Quando os grilos acordam e as luzes das casinhas se apagam, aguardo entusiasmado a chegada do silêncio do sono da cidade. Nem toda ela dorme, é claro, mas a maioria das televisões são enfim desligadas depois de algum tempo. E os muito poucos que ouvem música, o fazem baixinho ou no fone, respeitosa e individualmente.

É muito gostoso conseguir ouvir a própria respiração sem precisar tampar os ouvidos. É gostoso ouvir o besouro batendo na lâmpada lá da cozinha. As bolhinhas de ar no aquário se esfarelando na superfície. O ronco da geladeira, o ruído da lâmpada incandescente, a água do vizinho descendo pelo encanamento dentro da parede; aquela estática urbana remanescente dos poucos veículos que trafegam ao longe e sem buzinas. Um ou outro galo cantando lá na favela do outro do vale, o cão daquela senhora ranzinza ali da vila latindo em dó maior a sua solidão no meio da noite. É gostoso prestar atenção aos vazios para destacar os conteúdos da música que a noite ronca. Um chôro de criança sendo acudida, a tosse do senhorzinho asmático lá da rua de baixo, o cantarolar de algum bêbado desvairado que, incapaz de se equilibrar no silêncio, canta na emergência por manter-se lúcido e em movimento.

O melhor mesmo é ouvir o som da ponta da caneta deslizando por sobre o papel, mas, principalmente, escutar com atenção o que ela vai registrando nele.

Somente no silêncio da quietude das coisas é que consigo ouvir com atenção as intimidades que desejo dizer a mim mesmo. E somente na língua do coração eu consigo escrever dessas coisas.
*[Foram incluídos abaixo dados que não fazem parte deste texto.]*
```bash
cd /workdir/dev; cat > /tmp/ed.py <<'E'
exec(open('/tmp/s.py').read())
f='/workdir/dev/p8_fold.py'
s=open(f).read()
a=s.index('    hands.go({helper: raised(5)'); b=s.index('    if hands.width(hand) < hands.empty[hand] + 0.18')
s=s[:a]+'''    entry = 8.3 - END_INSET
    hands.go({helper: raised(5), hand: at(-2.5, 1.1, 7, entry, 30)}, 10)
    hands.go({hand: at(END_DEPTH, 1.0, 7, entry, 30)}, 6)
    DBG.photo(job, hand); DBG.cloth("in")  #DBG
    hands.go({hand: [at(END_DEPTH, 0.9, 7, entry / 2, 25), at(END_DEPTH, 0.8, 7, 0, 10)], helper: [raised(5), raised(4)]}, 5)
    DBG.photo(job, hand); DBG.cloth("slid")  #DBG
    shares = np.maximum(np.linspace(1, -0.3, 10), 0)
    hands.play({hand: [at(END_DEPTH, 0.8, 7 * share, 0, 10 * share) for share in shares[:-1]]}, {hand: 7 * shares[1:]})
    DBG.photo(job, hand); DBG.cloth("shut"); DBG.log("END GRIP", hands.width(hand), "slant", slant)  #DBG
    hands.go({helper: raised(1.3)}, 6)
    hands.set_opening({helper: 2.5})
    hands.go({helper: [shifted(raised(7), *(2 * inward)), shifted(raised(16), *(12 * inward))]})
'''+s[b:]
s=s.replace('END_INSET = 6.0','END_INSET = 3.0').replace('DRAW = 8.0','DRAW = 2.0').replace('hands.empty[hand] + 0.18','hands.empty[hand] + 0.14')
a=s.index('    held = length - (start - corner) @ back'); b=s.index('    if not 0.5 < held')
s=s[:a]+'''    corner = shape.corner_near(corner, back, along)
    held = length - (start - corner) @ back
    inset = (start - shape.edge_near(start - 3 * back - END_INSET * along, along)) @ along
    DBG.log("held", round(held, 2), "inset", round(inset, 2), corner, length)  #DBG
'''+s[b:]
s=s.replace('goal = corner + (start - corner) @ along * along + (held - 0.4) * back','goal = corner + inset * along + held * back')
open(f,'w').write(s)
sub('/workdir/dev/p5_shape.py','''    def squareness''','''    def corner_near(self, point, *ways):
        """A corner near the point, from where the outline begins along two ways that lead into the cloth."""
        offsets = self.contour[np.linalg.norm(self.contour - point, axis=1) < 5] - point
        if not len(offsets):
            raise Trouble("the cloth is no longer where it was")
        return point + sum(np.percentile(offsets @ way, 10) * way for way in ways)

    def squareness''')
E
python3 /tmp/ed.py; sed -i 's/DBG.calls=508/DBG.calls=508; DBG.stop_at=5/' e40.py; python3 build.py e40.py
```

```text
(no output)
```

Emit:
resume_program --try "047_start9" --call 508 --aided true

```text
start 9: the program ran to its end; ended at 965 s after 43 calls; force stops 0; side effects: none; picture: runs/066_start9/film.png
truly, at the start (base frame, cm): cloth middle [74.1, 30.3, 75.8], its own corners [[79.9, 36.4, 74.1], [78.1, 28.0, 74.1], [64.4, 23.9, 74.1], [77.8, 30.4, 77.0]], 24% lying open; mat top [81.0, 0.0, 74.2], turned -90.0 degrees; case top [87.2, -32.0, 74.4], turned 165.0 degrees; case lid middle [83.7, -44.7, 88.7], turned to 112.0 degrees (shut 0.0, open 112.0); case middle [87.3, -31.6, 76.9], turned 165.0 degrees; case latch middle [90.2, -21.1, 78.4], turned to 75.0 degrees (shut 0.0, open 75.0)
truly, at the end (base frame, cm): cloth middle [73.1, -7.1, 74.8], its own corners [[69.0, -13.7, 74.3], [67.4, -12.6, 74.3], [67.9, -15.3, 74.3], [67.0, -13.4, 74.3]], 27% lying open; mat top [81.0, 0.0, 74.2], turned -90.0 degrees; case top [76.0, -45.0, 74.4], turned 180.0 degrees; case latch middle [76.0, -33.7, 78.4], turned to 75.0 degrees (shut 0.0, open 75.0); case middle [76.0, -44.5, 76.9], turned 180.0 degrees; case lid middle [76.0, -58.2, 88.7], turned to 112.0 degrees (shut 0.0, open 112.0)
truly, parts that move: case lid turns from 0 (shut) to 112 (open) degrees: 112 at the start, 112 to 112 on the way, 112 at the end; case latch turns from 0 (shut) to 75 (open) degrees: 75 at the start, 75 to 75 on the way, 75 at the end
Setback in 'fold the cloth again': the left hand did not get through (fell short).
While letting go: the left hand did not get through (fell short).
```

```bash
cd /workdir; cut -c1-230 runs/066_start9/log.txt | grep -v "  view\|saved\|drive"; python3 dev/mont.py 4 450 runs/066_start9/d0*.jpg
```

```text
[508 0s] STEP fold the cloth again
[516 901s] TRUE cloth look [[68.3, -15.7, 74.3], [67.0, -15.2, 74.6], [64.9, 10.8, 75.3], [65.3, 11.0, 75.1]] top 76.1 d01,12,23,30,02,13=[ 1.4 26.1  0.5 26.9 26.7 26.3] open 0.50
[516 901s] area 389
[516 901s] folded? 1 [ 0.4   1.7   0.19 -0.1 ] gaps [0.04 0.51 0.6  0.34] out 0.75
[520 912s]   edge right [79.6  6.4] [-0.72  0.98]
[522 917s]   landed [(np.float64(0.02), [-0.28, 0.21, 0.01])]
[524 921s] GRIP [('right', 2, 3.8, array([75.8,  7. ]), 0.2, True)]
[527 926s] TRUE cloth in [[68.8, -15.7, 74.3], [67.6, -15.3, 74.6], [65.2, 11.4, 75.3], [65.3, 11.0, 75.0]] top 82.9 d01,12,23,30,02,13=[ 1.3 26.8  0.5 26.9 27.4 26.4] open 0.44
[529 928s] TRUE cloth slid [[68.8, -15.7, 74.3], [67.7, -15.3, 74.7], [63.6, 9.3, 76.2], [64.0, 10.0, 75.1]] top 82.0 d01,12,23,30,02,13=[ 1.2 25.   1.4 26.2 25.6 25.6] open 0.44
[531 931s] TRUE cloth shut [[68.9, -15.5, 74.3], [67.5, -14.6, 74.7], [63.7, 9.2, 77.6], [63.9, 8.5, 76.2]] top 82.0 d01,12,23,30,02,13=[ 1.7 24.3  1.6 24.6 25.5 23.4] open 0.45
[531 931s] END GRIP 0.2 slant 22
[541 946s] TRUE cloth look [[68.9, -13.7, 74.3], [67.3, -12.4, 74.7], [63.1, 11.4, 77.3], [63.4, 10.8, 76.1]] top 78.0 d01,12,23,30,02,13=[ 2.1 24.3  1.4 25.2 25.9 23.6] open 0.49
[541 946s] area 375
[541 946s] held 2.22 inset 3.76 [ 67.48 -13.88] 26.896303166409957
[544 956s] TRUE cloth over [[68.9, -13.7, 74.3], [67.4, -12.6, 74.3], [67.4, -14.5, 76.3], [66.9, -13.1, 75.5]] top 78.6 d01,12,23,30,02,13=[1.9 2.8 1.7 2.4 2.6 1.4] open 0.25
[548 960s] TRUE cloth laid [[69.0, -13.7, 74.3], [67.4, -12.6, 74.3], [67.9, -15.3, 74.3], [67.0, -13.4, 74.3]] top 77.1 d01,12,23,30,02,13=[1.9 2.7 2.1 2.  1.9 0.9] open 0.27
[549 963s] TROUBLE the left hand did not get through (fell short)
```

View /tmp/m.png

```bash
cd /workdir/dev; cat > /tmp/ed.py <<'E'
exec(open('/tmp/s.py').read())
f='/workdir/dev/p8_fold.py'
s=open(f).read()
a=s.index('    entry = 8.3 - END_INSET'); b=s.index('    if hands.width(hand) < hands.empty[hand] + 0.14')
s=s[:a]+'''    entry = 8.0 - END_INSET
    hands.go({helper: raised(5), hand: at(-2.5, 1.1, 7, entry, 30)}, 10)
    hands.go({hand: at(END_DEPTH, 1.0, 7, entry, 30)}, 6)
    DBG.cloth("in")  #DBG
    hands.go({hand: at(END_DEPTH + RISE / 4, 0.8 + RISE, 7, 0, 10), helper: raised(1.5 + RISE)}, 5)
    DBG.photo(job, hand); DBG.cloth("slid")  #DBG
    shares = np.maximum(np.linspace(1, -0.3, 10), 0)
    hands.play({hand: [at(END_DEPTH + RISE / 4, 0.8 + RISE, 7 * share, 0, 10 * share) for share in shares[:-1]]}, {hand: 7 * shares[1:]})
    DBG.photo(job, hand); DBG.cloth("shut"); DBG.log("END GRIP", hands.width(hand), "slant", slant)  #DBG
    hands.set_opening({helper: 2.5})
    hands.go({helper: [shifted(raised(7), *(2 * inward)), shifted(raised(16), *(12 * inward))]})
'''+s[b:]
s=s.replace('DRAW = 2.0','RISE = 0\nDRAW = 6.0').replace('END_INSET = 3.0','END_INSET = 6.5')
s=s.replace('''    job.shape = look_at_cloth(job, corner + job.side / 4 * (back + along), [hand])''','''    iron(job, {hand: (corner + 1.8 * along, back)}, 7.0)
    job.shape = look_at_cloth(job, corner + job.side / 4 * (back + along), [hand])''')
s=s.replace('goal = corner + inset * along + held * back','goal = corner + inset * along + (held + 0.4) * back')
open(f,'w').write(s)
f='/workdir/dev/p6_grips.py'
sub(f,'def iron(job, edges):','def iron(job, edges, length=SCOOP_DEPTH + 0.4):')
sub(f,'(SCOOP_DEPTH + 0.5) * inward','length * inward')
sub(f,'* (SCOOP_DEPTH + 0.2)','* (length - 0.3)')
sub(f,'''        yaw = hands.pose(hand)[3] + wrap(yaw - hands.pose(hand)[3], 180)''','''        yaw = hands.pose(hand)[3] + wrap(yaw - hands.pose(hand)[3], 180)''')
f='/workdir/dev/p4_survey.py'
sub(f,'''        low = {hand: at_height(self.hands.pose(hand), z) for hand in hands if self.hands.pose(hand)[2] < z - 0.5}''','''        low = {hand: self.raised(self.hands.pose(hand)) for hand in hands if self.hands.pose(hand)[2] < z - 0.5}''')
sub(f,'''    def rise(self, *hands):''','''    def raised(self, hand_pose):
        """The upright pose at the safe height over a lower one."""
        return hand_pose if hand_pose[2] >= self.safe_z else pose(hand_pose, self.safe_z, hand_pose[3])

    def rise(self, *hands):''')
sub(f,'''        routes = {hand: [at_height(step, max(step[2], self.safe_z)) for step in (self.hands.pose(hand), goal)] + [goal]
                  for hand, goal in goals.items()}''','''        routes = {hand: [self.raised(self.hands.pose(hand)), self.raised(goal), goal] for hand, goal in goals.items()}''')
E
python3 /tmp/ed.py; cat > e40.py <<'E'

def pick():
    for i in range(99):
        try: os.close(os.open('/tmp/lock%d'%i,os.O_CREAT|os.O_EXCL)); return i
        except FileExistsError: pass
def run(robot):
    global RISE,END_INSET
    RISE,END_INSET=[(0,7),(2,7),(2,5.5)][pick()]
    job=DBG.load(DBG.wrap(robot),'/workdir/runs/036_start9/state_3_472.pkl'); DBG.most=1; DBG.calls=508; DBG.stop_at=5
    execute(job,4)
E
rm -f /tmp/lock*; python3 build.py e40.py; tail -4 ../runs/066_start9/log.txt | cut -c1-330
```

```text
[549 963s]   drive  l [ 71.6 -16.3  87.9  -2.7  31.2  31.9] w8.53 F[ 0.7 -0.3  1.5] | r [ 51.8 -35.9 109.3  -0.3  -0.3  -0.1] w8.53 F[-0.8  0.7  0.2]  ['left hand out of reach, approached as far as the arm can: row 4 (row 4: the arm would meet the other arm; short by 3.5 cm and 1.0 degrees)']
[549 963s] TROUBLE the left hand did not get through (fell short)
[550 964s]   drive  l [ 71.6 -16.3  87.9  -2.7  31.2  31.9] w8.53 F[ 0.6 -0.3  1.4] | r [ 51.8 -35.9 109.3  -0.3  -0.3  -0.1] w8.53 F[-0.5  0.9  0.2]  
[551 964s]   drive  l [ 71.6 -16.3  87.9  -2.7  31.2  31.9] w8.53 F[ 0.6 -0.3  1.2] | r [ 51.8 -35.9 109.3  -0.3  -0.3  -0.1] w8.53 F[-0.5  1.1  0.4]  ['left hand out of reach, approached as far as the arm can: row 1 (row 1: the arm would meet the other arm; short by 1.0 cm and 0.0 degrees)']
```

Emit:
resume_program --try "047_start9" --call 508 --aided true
Esse idioma quase individual costuma ter uma pronúncia toda particular e sobretudo doce, fundamentalmente generosa. Só pode ser falado se bem baixinho, e cantado quase em sussurro, como que para ninar uma criança assustada com os pesadelos. Uma criança tímida e solitária que trazemos escondida dentro de nós. No meio de tanta pressa somos cada vez mais incapazs de lembrar os nossos sonhos, nossas mensagens subliminares que ecoam durante o agito do dia.

O principal a se saber é que essa língua somente pode ser compreendida onde se instauram serenidade, compaixão e ausência de pressa.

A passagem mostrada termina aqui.